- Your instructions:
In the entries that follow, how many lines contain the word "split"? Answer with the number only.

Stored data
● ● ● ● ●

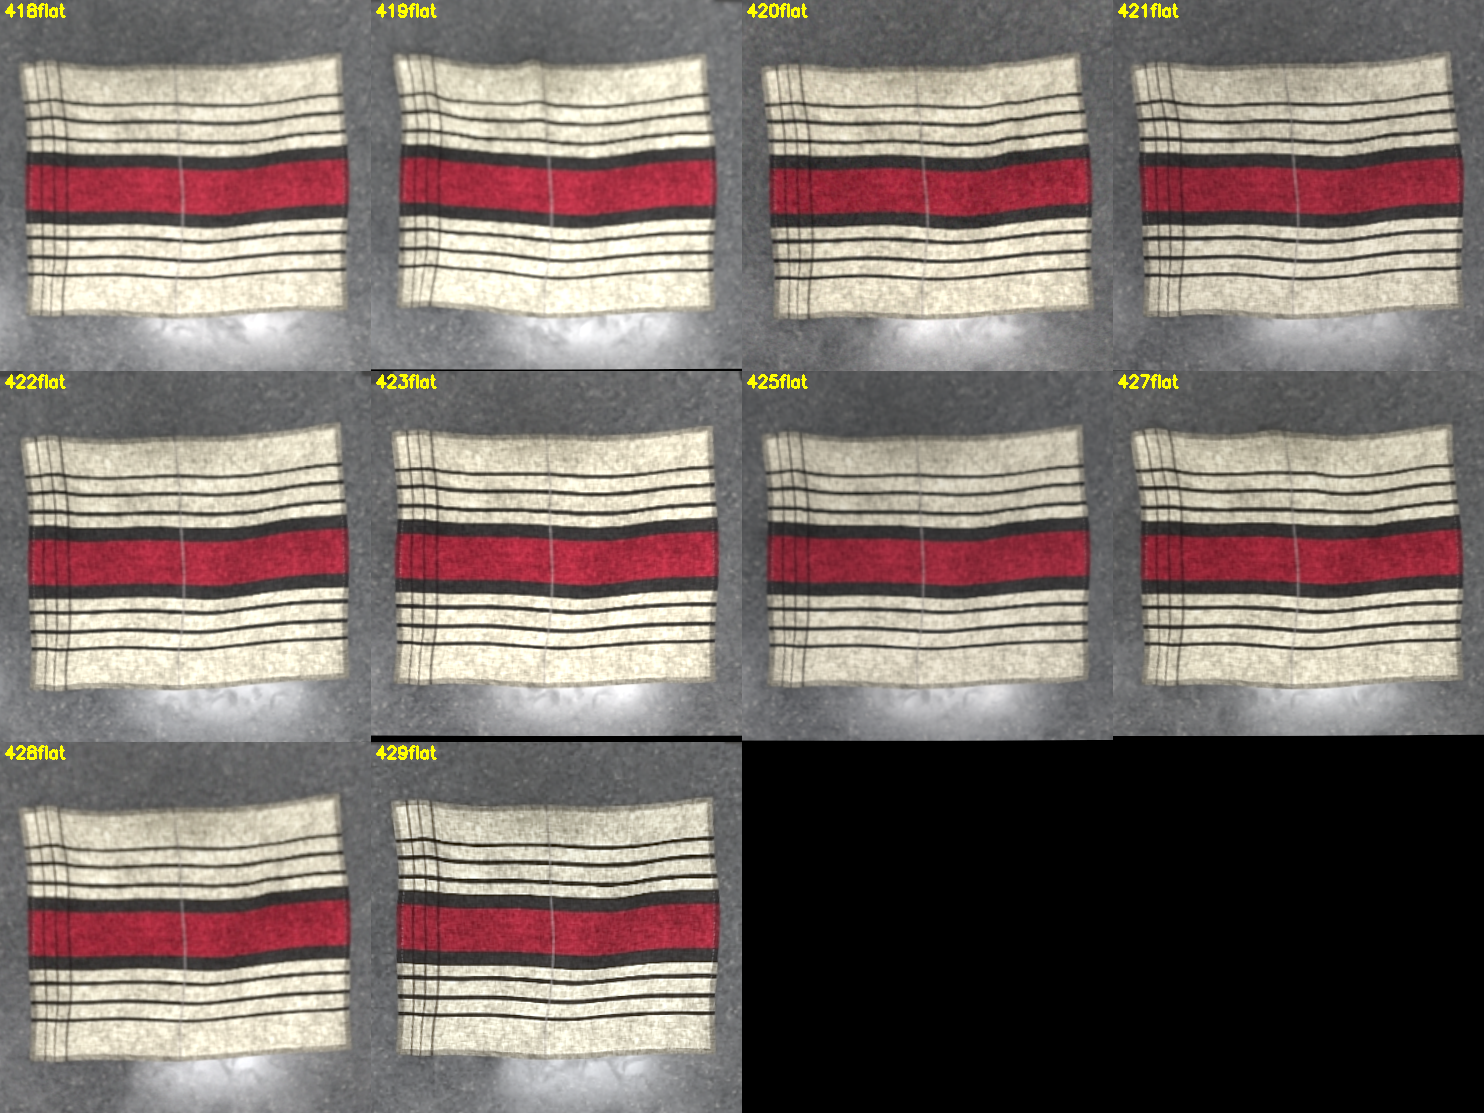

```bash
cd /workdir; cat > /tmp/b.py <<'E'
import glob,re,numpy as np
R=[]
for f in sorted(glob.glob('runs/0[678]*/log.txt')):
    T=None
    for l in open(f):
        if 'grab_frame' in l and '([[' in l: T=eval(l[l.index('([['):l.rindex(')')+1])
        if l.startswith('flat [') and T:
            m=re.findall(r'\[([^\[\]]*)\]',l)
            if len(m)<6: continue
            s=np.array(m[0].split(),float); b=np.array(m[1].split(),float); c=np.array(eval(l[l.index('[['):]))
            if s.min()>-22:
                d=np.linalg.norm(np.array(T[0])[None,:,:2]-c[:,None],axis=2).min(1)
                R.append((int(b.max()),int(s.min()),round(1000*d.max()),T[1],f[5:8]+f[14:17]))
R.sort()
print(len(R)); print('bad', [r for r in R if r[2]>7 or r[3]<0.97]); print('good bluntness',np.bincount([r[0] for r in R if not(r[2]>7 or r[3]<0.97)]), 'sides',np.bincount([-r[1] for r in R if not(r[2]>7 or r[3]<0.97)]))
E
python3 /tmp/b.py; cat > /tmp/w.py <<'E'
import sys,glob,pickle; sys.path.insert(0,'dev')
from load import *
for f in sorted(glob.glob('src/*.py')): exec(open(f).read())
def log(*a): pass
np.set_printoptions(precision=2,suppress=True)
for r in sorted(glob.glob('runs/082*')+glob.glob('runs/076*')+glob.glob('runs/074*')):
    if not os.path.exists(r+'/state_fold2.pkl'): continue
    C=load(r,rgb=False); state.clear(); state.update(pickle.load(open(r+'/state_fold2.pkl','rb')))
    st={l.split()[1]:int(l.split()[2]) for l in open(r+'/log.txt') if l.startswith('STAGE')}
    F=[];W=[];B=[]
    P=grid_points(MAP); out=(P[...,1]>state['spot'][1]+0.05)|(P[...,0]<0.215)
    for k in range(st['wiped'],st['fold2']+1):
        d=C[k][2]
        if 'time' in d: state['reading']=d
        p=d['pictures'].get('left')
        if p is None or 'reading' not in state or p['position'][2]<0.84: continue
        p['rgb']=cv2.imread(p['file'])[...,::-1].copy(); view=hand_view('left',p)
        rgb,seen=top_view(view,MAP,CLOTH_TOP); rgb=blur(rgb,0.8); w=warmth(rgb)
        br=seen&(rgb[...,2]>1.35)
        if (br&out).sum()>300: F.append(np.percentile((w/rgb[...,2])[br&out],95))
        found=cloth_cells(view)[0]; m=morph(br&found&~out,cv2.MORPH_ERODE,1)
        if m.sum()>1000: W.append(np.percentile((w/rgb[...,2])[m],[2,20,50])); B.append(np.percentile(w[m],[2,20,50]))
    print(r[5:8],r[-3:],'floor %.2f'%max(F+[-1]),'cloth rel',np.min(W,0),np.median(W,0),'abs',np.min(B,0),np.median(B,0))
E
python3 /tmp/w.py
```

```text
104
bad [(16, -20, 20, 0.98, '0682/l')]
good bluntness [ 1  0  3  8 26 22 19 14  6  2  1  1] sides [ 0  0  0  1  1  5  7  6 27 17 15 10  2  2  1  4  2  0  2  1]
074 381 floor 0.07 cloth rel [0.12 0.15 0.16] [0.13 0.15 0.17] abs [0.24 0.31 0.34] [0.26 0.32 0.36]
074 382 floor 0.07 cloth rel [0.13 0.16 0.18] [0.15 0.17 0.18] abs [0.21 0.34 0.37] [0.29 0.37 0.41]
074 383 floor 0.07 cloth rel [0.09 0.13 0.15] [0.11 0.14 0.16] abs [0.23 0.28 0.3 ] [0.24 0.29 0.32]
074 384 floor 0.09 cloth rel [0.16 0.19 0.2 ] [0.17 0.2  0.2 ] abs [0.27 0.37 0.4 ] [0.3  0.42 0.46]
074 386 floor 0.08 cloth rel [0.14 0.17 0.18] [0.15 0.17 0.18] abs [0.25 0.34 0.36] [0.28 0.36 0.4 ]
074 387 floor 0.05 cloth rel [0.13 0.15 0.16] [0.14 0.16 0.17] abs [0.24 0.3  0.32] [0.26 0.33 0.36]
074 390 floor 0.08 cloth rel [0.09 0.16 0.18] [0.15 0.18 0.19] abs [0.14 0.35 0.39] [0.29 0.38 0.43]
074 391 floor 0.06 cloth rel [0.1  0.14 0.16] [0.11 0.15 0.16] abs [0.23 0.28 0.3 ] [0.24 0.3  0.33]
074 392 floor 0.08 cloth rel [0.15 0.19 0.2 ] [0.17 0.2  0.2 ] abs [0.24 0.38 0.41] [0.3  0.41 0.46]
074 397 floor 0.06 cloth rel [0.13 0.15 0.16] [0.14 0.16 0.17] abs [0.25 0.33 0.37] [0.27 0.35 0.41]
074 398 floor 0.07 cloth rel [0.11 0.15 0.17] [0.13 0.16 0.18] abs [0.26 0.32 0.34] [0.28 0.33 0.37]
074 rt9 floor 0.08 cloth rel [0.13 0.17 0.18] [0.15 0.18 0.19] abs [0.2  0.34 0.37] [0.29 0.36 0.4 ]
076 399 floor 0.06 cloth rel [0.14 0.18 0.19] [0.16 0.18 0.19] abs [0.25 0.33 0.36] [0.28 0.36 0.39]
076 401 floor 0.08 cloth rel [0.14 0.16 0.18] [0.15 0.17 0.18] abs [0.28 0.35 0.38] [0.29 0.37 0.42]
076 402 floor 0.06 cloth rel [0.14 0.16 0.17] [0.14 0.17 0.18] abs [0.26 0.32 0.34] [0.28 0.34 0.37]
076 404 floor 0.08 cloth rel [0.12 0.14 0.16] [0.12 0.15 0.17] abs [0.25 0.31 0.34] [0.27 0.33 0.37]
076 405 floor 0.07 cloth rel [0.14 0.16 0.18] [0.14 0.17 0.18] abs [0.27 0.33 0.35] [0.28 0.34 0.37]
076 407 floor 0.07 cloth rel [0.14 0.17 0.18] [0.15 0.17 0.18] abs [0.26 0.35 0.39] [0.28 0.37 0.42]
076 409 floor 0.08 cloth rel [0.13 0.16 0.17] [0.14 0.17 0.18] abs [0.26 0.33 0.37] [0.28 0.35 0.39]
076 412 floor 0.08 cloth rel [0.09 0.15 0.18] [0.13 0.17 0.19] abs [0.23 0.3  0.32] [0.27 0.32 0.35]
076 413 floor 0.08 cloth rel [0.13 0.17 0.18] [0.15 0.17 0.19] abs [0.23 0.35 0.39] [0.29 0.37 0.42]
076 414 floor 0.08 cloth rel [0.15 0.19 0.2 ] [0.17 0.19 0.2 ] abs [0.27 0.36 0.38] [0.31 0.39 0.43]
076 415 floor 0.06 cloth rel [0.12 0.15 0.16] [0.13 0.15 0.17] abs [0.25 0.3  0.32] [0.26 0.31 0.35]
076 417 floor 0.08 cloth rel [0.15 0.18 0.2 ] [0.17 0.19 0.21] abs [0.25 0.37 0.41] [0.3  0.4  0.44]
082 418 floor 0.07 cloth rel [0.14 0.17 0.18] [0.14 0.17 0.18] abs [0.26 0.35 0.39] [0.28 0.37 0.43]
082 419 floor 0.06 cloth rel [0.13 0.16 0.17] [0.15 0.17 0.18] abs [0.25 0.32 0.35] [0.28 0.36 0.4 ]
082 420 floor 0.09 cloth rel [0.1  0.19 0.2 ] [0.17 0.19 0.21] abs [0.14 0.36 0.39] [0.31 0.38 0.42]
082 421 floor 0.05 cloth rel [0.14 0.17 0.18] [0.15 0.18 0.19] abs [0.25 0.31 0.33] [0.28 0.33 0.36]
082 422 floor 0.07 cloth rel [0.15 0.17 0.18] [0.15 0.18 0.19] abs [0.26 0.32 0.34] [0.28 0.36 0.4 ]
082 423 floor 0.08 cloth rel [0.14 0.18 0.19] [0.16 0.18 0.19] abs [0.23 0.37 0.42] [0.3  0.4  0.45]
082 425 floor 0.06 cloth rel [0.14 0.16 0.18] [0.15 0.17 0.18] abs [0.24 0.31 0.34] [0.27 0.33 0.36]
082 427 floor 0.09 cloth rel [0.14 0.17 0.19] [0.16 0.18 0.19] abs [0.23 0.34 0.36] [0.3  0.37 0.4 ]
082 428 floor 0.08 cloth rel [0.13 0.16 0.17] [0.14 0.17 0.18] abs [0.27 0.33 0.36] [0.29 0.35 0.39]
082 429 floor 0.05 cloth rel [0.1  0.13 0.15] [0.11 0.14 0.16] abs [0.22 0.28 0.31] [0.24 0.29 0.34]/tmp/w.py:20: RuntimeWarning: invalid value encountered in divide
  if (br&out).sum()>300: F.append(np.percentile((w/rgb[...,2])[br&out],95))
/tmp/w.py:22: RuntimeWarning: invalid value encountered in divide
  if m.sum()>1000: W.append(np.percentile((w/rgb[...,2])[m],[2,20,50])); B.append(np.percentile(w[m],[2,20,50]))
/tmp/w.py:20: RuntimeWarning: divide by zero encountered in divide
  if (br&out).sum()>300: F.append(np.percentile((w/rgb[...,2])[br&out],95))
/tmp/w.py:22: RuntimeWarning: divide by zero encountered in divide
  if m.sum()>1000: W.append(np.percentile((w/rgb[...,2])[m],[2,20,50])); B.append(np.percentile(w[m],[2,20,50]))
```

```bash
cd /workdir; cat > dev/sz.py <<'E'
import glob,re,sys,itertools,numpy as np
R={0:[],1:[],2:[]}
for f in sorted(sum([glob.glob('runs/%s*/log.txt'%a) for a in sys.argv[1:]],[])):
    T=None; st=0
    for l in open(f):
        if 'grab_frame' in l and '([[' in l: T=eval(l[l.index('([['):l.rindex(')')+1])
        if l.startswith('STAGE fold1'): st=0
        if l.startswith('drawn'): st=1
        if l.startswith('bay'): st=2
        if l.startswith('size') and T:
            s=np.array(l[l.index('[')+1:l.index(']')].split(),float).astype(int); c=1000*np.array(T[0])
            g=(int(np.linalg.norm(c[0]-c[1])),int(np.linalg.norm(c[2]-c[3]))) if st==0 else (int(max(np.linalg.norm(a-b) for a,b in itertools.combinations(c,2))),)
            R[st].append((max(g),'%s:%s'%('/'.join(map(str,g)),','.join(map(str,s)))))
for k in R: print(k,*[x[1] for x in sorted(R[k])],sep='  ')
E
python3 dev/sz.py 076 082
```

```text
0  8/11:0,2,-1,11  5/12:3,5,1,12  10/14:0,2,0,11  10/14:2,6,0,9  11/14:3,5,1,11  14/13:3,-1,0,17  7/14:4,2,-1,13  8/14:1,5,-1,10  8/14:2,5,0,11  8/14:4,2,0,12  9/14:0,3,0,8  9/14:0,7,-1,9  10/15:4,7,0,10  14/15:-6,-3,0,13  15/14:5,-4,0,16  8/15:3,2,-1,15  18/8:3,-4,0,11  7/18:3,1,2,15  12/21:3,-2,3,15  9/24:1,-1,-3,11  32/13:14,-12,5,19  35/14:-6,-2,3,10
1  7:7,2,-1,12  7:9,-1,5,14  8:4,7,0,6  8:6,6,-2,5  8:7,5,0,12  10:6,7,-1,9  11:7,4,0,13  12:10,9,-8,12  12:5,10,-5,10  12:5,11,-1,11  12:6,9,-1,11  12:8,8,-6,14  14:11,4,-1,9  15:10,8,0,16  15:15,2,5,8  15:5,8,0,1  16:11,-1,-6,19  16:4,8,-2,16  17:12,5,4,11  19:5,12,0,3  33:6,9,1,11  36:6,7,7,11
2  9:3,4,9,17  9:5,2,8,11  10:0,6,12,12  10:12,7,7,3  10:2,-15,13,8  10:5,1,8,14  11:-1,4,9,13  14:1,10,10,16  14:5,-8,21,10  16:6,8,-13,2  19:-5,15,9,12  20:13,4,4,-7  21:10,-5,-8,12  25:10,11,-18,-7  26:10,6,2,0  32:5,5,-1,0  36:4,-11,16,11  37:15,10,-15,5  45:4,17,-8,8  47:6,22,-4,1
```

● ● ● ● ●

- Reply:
3